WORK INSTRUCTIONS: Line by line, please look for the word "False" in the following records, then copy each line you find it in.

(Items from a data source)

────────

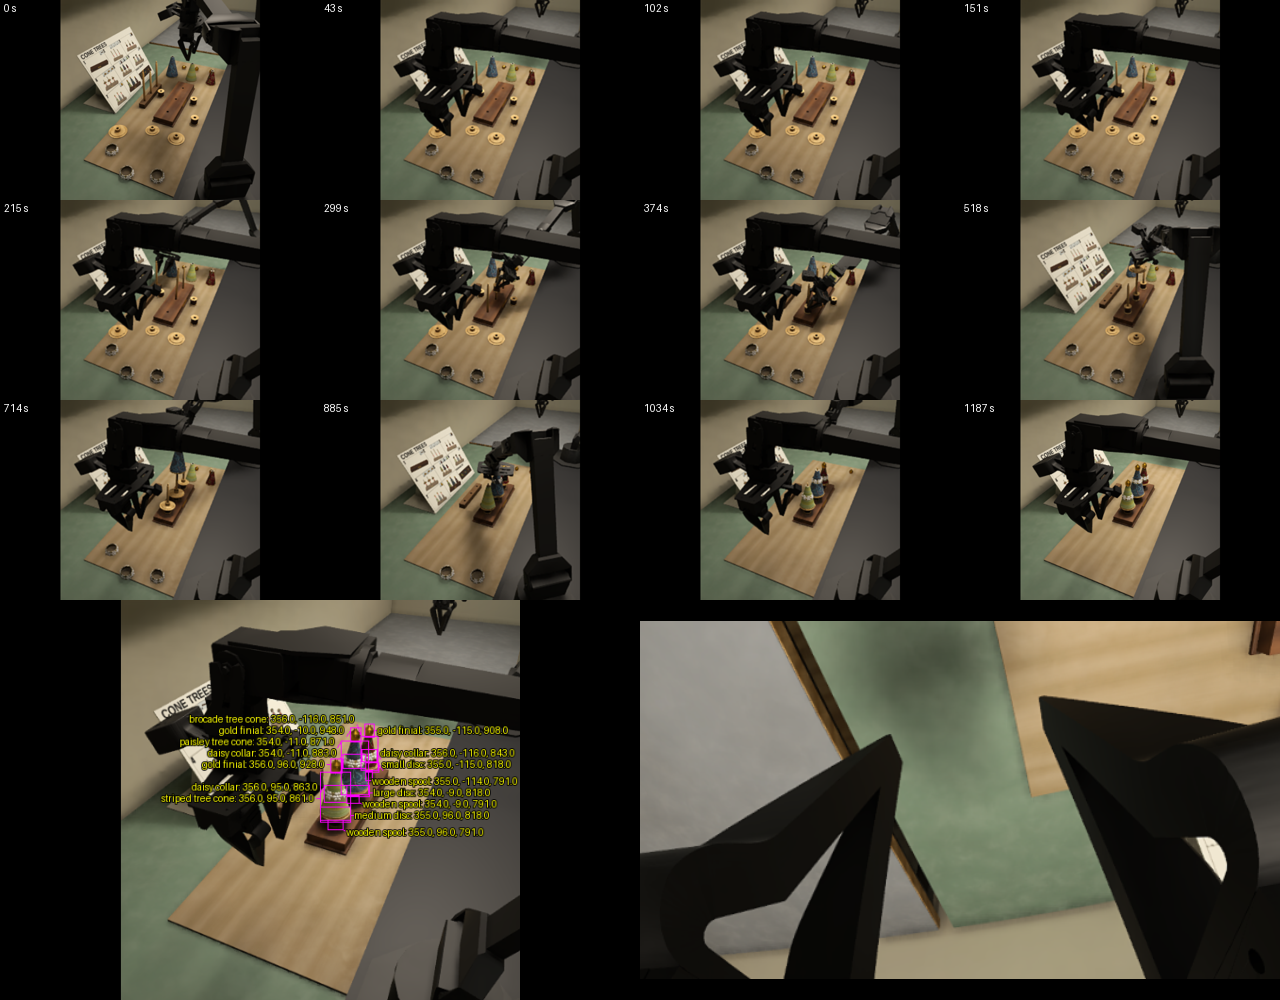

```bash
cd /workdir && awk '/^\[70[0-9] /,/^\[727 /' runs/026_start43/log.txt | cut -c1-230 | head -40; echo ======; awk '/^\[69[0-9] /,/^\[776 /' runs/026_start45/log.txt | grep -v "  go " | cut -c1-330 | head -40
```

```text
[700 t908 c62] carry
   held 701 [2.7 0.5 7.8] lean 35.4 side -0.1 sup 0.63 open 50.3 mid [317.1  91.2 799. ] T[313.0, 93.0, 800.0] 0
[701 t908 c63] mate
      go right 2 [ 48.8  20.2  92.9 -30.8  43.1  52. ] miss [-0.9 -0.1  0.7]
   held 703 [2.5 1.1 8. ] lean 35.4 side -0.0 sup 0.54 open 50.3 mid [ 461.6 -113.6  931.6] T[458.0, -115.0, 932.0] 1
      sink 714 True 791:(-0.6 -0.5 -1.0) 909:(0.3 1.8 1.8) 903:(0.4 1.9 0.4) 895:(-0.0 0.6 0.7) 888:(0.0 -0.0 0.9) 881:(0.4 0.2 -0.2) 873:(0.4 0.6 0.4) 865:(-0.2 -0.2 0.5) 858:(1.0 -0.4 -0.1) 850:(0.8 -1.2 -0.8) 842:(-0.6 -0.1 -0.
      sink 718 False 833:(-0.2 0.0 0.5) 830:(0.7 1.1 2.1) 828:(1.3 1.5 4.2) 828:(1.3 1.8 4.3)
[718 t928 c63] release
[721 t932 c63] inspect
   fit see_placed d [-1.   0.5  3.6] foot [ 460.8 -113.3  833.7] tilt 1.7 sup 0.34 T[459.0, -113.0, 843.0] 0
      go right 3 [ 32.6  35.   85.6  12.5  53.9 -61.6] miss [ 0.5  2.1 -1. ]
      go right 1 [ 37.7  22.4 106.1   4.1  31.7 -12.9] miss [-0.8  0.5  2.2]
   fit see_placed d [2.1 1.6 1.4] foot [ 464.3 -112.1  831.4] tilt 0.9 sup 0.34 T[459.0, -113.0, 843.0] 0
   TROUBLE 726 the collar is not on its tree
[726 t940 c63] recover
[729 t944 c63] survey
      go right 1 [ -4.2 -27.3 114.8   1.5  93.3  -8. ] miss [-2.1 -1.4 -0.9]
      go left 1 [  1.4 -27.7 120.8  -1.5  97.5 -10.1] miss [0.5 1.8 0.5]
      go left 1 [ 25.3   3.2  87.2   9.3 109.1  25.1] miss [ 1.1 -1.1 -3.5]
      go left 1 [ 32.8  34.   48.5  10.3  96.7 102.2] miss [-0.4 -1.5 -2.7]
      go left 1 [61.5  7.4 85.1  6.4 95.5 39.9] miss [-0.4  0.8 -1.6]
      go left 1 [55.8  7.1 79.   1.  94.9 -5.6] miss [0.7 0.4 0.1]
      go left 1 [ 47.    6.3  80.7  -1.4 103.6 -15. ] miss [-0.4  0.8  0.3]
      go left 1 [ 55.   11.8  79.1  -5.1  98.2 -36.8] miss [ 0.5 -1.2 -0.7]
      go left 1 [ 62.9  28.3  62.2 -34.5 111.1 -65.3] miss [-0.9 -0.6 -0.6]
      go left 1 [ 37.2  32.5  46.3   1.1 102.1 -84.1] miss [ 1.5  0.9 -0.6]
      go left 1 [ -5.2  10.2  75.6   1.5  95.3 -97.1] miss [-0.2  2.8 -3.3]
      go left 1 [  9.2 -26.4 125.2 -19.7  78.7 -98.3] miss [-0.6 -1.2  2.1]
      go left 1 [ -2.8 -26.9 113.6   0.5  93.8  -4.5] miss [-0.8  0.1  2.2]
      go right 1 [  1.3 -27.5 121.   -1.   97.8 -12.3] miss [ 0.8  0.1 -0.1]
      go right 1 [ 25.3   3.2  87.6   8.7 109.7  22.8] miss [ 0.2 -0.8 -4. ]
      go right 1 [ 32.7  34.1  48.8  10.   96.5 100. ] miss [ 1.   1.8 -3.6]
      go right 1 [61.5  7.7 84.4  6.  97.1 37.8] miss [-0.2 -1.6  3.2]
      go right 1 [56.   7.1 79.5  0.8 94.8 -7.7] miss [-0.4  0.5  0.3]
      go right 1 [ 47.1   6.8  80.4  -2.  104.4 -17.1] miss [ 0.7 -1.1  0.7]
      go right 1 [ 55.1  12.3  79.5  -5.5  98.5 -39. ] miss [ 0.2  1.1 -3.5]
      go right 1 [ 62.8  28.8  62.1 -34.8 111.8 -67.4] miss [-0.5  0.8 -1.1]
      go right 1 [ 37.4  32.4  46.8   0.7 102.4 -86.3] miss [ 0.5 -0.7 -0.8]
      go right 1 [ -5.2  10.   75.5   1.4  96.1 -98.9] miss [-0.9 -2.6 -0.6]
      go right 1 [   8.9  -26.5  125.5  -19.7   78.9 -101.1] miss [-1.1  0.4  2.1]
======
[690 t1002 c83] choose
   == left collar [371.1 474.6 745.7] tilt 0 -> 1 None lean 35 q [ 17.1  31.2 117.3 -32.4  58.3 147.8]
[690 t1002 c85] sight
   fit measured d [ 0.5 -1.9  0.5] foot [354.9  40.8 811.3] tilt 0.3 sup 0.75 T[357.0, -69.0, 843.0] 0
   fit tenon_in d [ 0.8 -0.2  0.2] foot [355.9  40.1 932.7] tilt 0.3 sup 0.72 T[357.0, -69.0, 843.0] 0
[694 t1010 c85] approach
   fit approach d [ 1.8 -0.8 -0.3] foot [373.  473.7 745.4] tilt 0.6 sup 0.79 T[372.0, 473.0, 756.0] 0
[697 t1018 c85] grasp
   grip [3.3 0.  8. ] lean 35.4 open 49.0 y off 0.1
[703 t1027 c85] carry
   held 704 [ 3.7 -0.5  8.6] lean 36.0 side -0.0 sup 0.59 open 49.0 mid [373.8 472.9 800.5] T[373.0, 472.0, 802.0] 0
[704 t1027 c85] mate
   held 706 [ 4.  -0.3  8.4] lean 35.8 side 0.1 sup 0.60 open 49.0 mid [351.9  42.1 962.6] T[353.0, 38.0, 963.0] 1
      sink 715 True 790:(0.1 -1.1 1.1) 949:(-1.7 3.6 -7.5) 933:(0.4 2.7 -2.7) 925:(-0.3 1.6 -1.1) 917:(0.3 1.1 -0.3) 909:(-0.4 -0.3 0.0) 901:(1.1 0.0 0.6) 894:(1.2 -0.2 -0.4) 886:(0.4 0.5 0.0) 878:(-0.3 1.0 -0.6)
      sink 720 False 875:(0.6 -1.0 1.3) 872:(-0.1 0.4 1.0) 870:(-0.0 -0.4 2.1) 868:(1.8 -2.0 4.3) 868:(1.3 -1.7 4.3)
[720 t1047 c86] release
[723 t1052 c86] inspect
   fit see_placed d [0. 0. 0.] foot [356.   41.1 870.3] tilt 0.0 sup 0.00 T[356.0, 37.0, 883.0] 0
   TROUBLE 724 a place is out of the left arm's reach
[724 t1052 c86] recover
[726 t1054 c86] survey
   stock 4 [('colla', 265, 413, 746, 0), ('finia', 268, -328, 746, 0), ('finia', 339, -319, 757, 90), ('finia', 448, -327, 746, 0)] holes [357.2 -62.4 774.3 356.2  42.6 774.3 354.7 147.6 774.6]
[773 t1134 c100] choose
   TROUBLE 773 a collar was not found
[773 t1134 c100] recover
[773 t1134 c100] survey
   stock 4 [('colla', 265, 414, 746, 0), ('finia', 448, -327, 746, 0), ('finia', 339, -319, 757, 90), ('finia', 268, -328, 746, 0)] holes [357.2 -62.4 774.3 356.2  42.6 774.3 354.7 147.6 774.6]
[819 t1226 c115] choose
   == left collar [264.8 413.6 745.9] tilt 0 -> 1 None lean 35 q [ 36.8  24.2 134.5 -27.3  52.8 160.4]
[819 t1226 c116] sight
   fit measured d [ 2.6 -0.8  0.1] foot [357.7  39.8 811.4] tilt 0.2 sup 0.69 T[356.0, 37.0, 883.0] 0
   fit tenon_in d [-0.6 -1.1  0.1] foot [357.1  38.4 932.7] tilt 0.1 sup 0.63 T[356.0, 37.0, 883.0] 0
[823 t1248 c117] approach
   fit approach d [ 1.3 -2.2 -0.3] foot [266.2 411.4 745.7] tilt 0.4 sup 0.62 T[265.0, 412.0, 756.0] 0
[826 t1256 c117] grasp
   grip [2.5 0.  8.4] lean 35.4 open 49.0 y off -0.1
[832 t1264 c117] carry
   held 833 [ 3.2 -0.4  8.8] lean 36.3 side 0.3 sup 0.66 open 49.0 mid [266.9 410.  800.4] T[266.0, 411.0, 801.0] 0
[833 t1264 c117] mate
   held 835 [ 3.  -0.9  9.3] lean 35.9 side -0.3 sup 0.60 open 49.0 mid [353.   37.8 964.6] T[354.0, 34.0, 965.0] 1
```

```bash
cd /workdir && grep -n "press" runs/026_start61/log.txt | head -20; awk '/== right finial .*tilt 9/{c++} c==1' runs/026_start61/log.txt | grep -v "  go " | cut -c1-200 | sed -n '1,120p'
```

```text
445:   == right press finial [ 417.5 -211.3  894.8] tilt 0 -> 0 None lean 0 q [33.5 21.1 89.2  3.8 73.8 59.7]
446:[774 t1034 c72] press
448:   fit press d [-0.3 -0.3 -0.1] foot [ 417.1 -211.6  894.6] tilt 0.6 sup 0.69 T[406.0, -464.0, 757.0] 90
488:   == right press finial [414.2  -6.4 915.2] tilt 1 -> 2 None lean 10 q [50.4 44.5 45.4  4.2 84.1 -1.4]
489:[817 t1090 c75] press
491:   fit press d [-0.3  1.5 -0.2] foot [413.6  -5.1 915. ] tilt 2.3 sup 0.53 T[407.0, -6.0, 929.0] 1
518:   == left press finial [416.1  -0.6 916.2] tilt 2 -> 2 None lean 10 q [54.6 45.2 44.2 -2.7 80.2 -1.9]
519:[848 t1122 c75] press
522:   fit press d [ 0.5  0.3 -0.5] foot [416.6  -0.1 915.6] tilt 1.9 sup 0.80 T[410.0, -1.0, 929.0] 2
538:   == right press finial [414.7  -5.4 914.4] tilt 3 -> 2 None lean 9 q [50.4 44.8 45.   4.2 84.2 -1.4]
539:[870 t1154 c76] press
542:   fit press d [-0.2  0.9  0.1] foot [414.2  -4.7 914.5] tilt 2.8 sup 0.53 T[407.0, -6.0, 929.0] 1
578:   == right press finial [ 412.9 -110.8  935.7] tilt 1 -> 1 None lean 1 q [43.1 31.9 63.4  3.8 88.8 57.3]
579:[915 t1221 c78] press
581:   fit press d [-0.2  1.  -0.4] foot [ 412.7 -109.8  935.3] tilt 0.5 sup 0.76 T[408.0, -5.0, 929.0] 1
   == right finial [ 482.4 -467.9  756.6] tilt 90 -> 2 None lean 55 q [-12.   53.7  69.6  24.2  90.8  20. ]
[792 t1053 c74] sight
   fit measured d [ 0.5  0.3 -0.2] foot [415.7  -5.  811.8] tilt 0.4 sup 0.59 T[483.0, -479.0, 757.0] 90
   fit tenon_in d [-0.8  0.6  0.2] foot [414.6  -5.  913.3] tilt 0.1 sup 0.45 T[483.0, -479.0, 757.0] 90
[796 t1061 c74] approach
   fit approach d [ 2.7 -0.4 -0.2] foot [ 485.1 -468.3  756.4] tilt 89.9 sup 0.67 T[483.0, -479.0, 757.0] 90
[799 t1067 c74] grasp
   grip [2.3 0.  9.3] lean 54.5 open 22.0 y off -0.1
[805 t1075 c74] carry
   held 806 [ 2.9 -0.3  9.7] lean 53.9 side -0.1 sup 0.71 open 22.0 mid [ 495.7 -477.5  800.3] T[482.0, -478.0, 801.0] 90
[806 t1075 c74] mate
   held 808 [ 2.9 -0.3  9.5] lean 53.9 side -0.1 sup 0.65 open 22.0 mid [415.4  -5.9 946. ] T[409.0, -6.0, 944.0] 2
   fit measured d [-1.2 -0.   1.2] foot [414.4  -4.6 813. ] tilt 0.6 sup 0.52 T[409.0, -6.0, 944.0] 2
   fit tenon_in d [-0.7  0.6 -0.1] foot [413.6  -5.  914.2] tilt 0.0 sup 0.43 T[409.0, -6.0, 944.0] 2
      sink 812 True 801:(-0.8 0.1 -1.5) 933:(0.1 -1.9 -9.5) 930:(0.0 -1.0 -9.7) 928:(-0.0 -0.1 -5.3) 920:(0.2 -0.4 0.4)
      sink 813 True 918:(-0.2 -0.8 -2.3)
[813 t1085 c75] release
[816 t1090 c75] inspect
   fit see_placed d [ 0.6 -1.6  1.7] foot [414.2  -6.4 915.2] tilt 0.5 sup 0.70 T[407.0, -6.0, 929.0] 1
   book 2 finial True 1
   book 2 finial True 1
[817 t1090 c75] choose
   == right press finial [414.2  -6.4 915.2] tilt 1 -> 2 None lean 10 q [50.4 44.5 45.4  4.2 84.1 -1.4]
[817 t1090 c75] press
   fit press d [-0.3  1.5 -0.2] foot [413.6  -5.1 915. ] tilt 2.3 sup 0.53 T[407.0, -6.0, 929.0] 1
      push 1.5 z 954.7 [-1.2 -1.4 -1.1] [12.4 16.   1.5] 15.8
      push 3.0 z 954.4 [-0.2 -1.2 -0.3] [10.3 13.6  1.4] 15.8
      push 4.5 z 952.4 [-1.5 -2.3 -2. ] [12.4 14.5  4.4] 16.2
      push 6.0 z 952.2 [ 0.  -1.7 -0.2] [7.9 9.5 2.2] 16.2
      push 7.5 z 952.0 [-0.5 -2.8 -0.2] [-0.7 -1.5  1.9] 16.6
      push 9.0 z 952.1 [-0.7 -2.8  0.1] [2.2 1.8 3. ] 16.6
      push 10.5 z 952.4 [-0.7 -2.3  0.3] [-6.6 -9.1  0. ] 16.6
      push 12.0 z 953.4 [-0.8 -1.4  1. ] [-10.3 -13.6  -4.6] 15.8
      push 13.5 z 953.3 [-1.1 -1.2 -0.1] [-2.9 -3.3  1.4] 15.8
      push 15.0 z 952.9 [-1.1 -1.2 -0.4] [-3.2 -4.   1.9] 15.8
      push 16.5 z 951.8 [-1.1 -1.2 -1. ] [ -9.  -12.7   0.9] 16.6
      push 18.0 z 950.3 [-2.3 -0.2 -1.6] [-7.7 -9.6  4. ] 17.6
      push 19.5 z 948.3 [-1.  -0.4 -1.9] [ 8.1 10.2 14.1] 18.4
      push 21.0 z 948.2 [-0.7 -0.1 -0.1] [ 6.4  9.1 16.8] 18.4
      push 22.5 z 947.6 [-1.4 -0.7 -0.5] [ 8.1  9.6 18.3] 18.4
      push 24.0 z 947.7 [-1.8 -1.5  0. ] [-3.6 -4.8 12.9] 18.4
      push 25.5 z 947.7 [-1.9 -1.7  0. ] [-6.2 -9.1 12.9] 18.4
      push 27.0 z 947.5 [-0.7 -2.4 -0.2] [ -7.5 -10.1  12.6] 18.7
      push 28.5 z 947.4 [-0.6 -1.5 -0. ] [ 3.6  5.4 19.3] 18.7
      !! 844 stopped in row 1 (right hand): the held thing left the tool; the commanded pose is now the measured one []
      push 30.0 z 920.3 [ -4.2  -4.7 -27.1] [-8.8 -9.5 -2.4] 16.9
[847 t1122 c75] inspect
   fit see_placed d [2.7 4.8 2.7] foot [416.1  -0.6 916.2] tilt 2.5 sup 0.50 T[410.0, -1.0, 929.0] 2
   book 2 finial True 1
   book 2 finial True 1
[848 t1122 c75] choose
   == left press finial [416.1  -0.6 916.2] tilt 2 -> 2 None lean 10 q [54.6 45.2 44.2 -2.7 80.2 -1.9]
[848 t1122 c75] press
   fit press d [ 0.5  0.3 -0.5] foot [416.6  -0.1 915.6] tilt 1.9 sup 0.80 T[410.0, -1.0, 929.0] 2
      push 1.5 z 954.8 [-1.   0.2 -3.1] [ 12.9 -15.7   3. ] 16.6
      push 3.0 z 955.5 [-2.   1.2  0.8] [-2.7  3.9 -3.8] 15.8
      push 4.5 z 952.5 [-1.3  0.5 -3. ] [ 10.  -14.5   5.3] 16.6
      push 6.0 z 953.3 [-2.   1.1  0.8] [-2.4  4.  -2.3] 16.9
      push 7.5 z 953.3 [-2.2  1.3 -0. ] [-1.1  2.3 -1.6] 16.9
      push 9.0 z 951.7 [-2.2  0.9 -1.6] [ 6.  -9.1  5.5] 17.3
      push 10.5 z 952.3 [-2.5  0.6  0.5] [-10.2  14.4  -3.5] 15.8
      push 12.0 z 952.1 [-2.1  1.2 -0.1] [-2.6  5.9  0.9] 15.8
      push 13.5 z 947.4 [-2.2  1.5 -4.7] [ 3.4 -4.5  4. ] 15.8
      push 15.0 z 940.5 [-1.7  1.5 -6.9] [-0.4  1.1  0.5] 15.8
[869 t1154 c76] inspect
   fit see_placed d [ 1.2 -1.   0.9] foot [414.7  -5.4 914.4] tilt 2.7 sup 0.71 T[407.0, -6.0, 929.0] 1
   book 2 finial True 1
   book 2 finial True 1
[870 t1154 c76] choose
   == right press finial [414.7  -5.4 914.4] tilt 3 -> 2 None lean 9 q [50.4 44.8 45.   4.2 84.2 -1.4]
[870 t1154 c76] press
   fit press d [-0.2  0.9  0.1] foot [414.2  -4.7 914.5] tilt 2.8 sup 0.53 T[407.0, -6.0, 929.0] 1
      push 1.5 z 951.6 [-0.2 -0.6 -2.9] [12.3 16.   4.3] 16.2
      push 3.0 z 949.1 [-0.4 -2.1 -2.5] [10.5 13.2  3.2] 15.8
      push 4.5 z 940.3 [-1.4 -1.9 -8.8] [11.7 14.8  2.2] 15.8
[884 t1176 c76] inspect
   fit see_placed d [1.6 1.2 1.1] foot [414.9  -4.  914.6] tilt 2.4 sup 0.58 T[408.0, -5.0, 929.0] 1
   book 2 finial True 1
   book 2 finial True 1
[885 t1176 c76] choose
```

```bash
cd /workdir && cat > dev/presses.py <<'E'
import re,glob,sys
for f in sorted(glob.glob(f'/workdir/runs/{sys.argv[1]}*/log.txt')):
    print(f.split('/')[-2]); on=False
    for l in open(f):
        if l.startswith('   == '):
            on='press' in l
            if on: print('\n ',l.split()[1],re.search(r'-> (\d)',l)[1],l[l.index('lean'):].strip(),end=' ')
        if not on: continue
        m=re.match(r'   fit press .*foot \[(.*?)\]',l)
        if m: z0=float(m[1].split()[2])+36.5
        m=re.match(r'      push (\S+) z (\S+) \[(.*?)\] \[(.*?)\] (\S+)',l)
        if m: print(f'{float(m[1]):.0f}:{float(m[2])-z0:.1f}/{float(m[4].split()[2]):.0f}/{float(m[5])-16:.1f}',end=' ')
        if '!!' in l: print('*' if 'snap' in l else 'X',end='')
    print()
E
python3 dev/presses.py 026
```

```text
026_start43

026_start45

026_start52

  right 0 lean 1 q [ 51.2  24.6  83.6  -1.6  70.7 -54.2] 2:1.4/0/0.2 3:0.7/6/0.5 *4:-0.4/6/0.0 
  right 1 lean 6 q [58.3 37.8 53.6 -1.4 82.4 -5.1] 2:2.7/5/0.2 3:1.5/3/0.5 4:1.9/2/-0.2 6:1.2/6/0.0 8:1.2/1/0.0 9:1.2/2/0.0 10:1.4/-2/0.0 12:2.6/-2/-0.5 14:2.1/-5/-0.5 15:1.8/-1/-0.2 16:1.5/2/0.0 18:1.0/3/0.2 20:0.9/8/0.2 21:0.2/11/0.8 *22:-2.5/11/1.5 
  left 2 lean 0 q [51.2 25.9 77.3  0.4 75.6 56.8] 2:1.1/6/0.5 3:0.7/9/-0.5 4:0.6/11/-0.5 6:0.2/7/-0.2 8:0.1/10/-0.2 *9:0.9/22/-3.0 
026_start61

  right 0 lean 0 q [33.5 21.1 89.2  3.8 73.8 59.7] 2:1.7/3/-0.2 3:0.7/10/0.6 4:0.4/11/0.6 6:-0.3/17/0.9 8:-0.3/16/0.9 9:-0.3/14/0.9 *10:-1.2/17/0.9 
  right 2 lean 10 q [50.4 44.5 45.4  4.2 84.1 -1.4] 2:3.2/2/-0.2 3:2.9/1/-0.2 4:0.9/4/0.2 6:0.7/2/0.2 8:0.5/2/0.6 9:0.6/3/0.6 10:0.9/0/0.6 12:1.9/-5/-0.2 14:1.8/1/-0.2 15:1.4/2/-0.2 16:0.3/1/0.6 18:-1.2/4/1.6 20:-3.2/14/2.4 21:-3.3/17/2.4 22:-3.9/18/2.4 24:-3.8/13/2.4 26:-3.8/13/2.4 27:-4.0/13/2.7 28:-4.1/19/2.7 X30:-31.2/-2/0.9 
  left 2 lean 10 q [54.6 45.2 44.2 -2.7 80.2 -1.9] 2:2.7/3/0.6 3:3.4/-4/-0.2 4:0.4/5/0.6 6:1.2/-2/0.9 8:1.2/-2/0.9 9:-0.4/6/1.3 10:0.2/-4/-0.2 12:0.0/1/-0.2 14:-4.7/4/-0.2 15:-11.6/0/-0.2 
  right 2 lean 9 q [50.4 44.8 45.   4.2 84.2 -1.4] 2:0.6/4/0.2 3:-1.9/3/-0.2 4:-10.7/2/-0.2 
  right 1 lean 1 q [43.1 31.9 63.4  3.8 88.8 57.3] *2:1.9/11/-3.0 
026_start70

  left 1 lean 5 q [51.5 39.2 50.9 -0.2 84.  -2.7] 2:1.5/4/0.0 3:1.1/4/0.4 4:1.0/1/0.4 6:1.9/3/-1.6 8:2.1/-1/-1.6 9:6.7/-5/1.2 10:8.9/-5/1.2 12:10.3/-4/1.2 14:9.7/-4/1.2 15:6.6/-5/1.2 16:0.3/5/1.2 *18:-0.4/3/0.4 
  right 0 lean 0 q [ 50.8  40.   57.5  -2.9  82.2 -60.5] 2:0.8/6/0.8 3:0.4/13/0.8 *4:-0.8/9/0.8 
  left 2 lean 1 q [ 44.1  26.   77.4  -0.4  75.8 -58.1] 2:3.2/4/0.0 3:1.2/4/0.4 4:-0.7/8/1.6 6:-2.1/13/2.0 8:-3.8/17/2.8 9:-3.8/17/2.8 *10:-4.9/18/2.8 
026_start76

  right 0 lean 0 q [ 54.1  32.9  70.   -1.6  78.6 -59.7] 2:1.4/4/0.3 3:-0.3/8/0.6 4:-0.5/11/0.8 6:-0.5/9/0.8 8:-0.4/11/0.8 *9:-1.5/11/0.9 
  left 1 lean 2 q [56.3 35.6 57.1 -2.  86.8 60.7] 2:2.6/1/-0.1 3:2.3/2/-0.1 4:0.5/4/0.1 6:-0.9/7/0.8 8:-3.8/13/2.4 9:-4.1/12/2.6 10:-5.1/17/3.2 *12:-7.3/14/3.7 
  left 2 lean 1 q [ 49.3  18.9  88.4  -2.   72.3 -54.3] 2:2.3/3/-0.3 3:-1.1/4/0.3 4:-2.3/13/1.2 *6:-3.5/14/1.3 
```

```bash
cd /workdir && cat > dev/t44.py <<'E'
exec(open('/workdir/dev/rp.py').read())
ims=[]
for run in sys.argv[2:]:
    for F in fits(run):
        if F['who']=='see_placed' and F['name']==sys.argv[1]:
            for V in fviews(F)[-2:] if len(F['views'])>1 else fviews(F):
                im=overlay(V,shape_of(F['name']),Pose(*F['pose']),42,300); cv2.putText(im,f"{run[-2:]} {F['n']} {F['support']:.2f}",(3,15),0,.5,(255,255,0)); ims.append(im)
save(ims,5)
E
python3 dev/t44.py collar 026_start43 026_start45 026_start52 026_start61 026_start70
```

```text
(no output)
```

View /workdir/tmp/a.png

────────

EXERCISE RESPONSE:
      sink 718 False 833:(-0.2 0.0 0.5) 830:(0.7 1.1 2.1) 828:(1.3 1.5 4.2) 828:(1.3 1.8 4.3)
      sink 720 False 875:(0.6 -1.0 1.3) 872:(-0.1 0.4 1.0) 870:(-0.0 -0.4 2.1) 868:(1.8 -2.0 4.3) 868:(1.3 -1.7 4.3)
    print(f.split('/')[-2]); on=False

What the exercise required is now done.